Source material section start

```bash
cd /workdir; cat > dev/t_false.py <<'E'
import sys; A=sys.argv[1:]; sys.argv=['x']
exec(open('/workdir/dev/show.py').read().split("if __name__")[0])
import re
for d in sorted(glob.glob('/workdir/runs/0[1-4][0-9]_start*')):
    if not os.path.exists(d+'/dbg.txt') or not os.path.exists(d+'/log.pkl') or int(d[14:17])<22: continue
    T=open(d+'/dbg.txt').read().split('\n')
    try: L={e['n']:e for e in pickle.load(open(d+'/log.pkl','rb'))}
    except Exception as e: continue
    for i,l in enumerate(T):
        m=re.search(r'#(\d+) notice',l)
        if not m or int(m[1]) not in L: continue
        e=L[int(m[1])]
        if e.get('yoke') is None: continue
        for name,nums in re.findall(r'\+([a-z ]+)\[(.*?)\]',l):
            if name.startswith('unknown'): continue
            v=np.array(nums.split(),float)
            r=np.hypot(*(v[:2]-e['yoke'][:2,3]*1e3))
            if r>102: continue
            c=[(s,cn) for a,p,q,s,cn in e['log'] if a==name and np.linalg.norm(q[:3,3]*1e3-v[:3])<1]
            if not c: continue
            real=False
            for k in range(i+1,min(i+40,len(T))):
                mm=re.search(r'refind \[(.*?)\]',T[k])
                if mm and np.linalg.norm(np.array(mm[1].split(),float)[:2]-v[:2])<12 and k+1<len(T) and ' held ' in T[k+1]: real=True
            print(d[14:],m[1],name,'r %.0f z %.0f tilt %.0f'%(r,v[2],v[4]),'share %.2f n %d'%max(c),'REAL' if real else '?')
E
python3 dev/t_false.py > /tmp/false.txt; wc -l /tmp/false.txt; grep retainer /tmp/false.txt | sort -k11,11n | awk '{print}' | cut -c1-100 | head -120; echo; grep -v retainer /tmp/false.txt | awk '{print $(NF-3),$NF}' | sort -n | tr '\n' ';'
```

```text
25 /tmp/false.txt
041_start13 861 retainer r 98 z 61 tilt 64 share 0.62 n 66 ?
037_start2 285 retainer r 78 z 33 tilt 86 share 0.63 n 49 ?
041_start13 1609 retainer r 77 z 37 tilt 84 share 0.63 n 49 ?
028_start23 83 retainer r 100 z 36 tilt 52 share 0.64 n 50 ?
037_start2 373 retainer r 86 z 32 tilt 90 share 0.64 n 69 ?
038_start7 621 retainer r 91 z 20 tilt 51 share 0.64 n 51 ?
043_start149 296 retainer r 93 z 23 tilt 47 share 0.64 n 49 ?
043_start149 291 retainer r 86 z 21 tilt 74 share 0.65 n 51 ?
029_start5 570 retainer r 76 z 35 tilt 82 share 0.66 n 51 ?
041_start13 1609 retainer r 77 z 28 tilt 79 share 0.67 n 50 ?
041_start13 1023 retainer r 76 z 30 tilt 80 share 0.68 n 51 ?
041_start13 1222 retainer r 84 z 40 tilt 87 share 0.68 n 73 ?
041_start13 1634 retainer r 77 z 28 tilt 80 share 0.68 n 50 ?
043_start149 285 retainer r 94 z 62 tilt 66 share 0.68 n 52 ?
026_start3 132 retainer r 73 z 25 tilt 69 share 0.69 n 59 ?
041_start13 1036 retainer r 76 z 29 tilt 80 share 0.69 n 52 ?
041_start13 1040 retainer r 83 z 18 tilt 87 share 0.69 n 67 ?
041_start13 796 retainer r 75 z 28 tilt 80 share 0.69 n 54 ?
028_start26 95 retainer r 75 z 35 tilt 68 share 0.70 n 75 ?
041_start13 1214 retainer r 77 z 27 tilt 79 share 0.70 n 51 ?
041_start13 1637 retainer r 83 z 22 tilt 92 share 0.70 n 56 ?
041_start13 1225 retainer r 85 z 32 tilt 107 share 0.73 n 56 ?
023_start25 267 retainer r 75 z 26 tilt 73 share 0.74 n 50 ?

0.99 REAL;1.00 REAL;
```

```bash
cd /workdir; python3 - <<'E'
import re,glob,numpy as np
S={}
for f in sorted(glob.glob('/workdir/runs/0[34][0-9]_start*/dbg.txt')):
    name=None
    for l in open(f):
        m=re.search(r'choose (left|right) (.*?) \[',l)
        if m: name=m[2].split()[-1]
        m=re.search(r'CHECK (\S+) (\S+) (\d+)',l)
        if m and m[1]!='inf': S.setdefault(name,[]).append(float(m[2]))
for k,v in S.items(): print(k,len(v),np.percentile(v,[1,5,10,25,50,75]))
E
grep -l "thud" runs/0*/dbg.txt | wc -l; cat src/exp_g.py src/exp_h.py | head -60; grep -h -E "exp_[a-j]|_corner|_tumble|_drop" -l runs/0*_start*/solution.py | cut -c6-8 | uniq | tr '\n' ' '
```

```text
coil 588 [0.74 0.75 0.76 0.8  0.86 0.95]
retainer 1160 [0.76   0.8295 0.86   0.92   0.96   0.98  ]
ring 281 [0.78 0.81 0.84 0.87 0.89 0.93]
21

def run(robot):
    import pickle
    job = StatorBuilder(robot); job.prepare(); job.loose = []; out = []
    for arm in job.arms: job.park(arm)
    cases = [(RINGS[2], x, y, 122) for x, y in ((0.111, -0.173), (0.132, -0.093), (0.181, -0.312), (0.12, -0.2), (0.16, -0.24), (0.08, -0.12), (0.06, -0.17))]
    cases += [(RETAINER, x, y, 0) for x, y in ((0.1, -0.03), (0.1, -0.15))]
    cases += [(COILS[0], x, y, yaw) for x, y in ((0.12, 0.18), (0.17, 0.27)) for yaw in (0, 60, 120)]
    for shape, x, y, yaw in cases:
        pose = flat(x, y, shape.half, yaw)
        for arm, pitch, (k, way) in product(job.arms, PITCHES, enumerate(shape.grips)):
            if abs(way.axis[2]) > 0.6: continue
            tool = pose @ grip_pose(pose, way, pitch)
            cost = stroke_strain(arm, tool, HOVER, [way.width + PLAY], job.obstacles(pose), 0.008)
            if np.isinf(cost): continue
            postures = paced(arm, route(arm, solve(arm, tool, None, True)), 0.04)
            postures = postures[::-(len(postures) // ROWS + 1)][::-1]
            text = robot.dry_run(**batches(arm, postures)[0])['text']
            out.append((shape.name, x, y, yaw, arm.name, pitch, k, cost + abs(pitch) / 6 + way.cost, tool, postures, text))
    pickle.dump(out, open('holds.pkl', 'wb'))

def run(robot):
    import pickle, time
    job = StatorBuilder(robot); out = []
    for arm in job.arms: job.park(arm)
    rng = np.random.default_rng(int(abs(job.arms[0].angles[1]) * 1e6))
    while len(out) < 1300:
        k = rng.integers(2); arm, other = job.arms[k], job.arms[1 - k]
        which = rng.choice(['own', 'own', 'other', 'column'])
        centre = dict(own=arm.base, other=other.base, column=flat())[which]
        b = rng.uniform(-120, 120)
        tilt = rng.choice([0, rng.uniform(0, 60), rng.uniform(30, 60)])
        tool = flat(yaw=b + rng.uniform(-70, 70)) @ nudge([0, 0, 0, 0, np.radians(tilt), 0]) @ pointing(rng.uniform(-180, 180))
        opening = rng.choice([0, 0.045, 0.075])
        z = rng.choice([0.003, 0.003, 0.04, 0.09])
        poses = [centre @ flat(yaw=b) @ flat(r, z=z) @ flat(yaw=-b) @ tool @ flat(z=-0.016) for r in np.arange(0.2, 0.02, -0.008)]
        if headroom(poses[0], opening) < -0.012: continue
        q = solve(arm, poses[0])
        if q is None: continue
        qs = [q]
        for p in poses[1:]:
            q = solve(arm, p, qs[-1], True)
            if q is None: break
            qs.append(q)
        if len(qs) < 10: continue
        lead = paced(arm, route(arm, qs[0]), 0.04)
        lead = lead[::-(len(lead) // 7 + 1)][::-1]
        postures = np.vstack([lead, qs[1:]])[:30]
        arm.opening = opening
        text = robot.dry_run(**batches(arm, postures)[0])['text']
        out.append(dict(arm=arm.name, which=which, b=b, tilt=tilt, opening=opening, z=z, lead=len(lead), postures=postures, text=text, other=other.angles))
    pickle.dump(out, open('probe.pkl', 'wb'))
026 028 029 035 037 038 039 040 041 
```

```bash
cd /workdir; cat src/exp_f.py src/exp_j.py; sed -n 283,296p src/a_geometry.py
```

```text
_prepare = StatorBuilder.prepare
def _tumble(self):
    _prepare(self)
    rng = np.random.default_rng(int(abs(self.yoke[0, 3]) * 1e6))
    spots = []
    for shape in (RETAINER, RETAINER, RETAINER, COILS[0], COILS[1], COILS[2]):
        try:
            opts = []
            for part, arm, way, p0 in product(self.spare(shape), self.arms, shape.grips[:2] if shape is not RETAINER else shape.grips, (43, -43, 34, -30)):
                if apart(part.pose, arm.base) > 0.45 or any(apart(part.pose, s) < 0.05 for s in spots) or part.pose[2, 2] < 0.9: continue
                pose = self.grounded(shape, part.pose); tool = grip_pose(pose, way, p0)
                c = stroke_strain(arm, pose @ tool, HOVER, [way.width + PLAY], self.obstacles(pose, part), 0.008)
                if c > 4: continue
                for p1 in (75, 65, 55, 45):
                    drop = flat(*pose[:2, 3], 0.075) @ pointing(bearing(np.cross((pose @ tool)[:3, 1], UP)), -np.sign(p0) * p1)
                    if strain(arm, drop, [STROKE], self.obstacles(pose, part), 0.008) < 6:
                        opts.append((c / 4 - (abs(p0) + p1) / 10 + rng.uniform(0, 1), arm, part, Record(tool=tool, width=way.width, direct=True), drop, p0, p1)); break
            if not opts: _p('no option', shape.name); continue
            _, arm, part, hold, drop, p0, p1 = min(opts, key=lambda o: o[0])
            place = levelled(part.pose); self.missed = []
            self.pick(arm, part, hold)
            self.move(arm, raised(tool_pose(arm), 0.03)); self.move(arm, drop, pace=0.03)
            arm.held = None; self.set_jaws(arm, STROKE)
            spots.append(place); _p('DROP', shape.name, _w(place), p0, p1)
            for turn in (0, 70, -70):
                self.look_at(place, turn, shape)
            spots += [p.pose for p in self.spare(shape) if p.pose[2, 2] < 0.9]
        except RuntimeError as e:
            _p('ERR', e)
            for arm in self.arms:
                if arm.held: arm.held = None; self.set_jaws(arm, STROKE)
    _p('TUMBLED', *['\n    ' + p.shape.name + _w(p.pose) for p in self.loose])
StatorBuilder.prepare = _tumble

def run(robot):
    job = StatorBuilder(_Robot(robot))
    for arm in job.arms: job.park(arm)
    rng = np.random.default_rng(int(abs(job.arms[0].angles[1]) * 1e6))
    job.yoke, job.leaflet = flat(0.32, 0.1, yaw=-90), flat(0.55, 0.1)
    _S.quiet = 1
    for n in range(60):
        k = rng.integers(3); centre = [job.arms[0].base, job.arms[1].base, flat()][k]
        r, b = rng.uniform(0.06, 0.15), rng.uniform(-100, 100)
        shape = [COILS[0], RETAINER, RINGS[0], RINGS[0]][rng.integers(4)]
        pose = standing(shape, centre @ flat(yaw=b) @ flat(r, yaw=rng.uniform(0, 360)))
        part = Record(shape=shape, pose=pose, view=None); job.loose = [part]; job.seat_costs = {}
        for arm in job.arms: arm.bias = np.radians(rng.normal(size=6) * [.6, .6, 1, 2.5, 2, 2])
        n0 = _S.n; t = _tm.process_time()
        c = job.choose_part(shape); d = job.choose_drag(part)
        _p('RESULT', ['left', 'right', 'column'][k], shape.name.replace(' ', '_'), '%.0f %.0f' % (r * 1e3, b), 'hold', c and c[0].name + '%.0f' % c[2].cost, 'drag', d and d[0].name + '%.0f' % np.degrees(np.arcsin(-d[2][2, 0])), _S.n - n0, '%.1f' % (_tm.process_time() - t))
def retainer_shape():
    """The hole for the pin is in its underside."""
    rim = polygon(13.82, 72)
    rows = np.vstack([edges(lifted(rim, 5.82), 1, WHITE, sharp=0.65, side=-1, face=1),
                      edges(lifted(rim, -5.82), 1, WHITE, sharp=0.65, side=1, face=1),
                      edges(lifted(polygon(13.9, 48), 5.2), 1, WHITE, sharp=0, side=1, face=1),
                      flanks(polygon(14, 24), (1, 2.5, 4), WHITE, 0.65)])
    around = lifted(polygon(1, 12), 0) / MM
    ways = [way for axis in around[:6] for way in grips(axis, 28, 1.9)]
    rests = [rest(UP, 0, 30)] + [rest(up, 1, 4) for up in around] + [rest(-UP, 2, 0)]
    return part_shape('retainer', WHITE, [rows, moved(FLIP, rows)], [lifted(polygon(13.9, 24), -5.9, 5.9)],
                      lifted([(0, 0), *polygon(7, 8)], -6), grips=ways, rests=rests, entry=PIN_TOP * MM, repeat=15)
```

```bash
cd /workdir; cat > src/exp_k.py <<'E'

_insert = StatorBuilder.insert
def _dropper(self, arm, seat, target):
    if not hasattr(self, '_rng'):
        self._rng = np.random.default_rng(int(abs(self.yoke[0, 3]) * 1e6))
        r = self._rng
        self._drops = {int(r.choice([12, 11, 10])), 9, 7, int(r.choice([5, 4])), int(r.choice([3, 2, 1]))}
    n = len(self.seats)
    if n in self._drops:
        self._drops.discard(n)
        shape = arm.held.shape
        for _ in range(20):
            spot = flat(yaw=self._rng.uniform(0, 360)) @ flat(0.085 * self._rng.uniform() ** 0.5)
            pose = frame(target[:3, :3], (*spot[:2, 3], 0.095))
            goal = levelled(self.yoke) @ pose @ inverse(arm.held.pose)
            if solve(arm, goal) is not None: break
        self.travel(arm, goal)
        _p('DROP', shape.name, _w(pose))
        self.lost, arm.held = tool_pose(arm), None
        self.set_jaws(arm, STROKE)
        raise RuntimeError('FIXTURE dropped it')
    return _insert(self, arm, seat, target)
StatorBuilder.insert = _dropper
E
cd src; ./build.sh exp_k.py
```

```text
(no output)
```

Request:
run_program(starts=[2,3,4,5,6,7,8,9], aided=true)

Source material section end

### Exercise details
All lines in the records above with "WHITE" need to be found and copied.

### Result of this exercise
    rows = np.vstack([edges(lifted(rim, 5.82), 1, WHITE, sharp=0.65, side=-1, face=1),
                      edges(lifted(rim, -5.82), 1, WHITE, sharp=0.65, side=1, face=1),
                      edges(lifted(polygon(13.9, 48), 5.2), 1, WHITE, sharp=0, side=1, face=1),
                      flanks(polygon(14, 24), (1, 2.5, 4), WHITE, 0.65)])
    return part_shape('retainer', WHITE, [rows, moved(FLIP, rows)], [lifted(polygon(13.9, 24), -5.9, 5.9)],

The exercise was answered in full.